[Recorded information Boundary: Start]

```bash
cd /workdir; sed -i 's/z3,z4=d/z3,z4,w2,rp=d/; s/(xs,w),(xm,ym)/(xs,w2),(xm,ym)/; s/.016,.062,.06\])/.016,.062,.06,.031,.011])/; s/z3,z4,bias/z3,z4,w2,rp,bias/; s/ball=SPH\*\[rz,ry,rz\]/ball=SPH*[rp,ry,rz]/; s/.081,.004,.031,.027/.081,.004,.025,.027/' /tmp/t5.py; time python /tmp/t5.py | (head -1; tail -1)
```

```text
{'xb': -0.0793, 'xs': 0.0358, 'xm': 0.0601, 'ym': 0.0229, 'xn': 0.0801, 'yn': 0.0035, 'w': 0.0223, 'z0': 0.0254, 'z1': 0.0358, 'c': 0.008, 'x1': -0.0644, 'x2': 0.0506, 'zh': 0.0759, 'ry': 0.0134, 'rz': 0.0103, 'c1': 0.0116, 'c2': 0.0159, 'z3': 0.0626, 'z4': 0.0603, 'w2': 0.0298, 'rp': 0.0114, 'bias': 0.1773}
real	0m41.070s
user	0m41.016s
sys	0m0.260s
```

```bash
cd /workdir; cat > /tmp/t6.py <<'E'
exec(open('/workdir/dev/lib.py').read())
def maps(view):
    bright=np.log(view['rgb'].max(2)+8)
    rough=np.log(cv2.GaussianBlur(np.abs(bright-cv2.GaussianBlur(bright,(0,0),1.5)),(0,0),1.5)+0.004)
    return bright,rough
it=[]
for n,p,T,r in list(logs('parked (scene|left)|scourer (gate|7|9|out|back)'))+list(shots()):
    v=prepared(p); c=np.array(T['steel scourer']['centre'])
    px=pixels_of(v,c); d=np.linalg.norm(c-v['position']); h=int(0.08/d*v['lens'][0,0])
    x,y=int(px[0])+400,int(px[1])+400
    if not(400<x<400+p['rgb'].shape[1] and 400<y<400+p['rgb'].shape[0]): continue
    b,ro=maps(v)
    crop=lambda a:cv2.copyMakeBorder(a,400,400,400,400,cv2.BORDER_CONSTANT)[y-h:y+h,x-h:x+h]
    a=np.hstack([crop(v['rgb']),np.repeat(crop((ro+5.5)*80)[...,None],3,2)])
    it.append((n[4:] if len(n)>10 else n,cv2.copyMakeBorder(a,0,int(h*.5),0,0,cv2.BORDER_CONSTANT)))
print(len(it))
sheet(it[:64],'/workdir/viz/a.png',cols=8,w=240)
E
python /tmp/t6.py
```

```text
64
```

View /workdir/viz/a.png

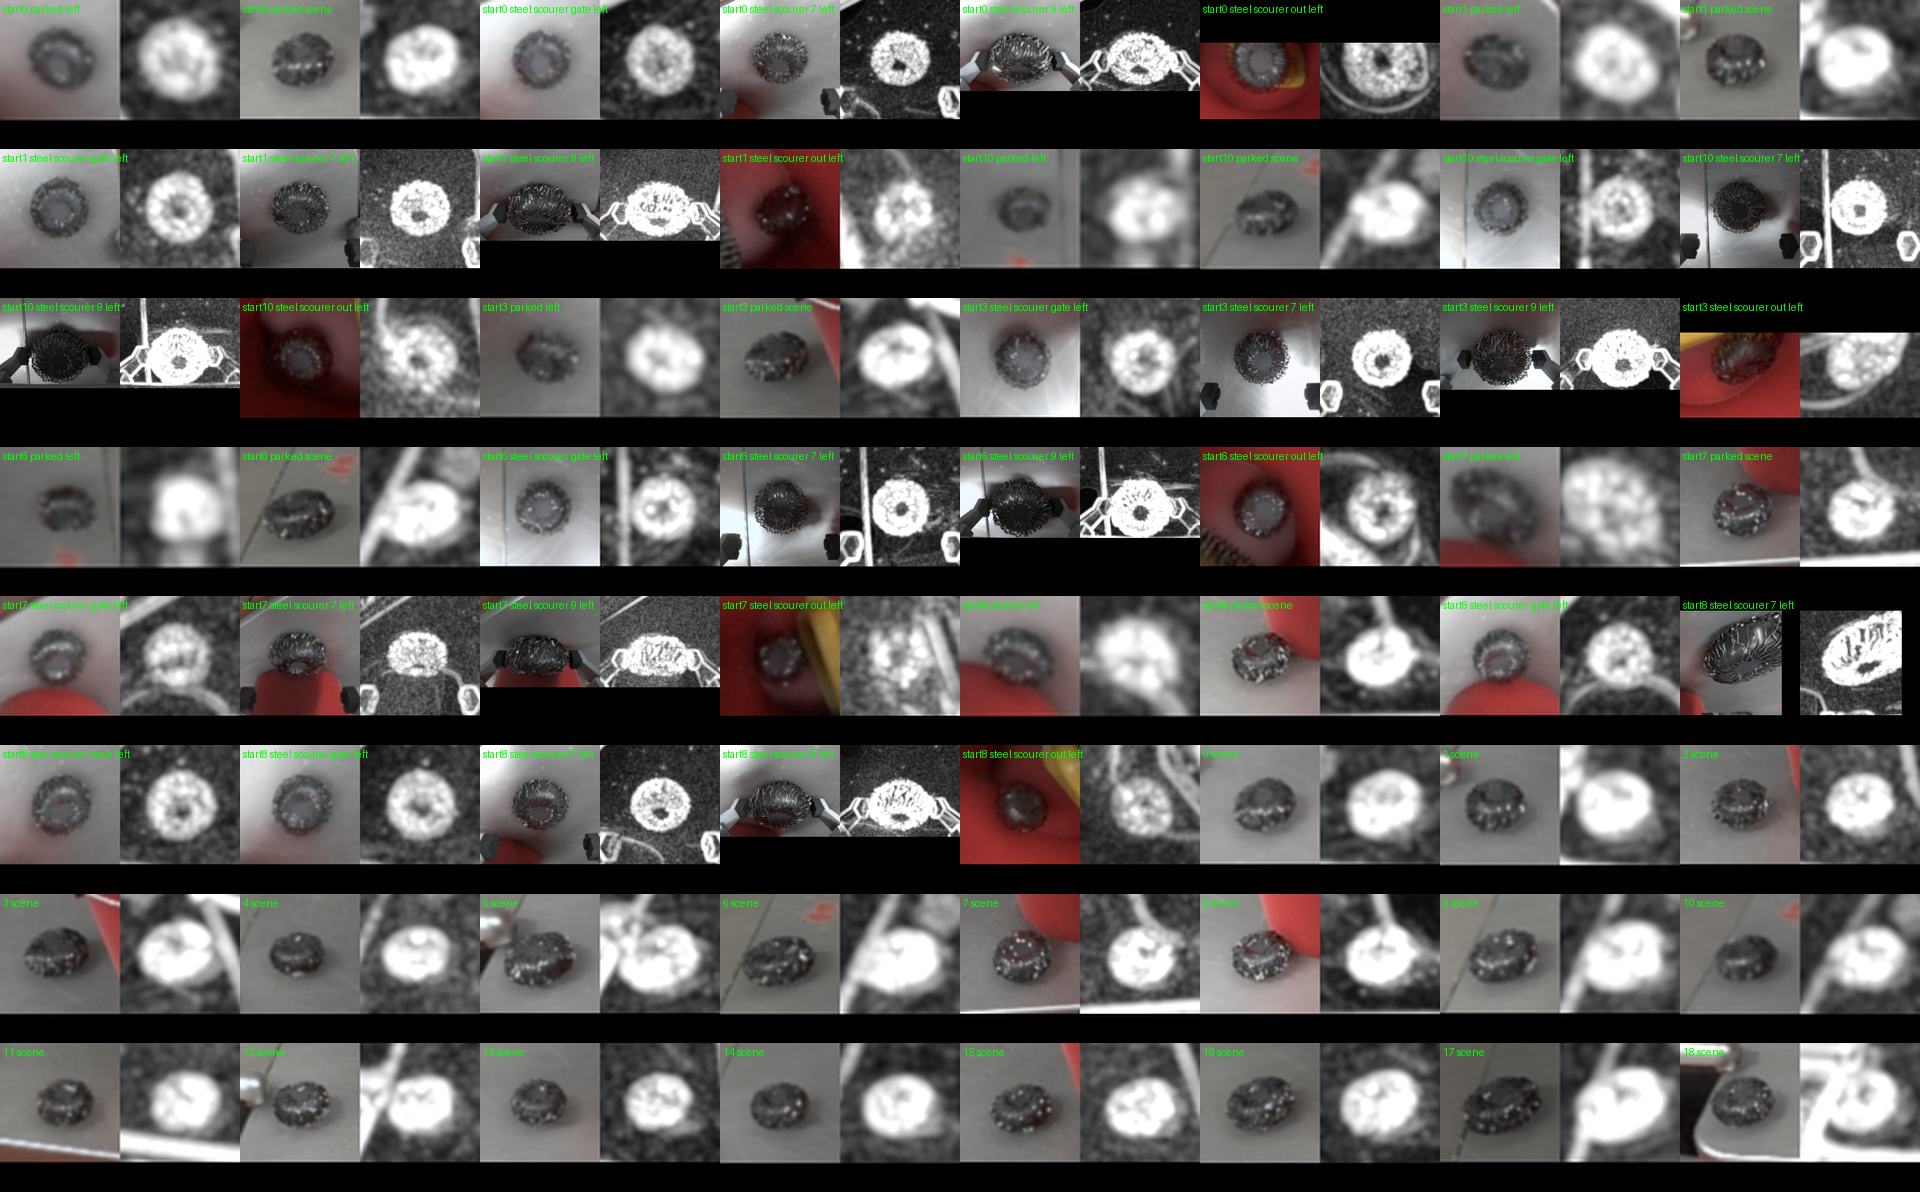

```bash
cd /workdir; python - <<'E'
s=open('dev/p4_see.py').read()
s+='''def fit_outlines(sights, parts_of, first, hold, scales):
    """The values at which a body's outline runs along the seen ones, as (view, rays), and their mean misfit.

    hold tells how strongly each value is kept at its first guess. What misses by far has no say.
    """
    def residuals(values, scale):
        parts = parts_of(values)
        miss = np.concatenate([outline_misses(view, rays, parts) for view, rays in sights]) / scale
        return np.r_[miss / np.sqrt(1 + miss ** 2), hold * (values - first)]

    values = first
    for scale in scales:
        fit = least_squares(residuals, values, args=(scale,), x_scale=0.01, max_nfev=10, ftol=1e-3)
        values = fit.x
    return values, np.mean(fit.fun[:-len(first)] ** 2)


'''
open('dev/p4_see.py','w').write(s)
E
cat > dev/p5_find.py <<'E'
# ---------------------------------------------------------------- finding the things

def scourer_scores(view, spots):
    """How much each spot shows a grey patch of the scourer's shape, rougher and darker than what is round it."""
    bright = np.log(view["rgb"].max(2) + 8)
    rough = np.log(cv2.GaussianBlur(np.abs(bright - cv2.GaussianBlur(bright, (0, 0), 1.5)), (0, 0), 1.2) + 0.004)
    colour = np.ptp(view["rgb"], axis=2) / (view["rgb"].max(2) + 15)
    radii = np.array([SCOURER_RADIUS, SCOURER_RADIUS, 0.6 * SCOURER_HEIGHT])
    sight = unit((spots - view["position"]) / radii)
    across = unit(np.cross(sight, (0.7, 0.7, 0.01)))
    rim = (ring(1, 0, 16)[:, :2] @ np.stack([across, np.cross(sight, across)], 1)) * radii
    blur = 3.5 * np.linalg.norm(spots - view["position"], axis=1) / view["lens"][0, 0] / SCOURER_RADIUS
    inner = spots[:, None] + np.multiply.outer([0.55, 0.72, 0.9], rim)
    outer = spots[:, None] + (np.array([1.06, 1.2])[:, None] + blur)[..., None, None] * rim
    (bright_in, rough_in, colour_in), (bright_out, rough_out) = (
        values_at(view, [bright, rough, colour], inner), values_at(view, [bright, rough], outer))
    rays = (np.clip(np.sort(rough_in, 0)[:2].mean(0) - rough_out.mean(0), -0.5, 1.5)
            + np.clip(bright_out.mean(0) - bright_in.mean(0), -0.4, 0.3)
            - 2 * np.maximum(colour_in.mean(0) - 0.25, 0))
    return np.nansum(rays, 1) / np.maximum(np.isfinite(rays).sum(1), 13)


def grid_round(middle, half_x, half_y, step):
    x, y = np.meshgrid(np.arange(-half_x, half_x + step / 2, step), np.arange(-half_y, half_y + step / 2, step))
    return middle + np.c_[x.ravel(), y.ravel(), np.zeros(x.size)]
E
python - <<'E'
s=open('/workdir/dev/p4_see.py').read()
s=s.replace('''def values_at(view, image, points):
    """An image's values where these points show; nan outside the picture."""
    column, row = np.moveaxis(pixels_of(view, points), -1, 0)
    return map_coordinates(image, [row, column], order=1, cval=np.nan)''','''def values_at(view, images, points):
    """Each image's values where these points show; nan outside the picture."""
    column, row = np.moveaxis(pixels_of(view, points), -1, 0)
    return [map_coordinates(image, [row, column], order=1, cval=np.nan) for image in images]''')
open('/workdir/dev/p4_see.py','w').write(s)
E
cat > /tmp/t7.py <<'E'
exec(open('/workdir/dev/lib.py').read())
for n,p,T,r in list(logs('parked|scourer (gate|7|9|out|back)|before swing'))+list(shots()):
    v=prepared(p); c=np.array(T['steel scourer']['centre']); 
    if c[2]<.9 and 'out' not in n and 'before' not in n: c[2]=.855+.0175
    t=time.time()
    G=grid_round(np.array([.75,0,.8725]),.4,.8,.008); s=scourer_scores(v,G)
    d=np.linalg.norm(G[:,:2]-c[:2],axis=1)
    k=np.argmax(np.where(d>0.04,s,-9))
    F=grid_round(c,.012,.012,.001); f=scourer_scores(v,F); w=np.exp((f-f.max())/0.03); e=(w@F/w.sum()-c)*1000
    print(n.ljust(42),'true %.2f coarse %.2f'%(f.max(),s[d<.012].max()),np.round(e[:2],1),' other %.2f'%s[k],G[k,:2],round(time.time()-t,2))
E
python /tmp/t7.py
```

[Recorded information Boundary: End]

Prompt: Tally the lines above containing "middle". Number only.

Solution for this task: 2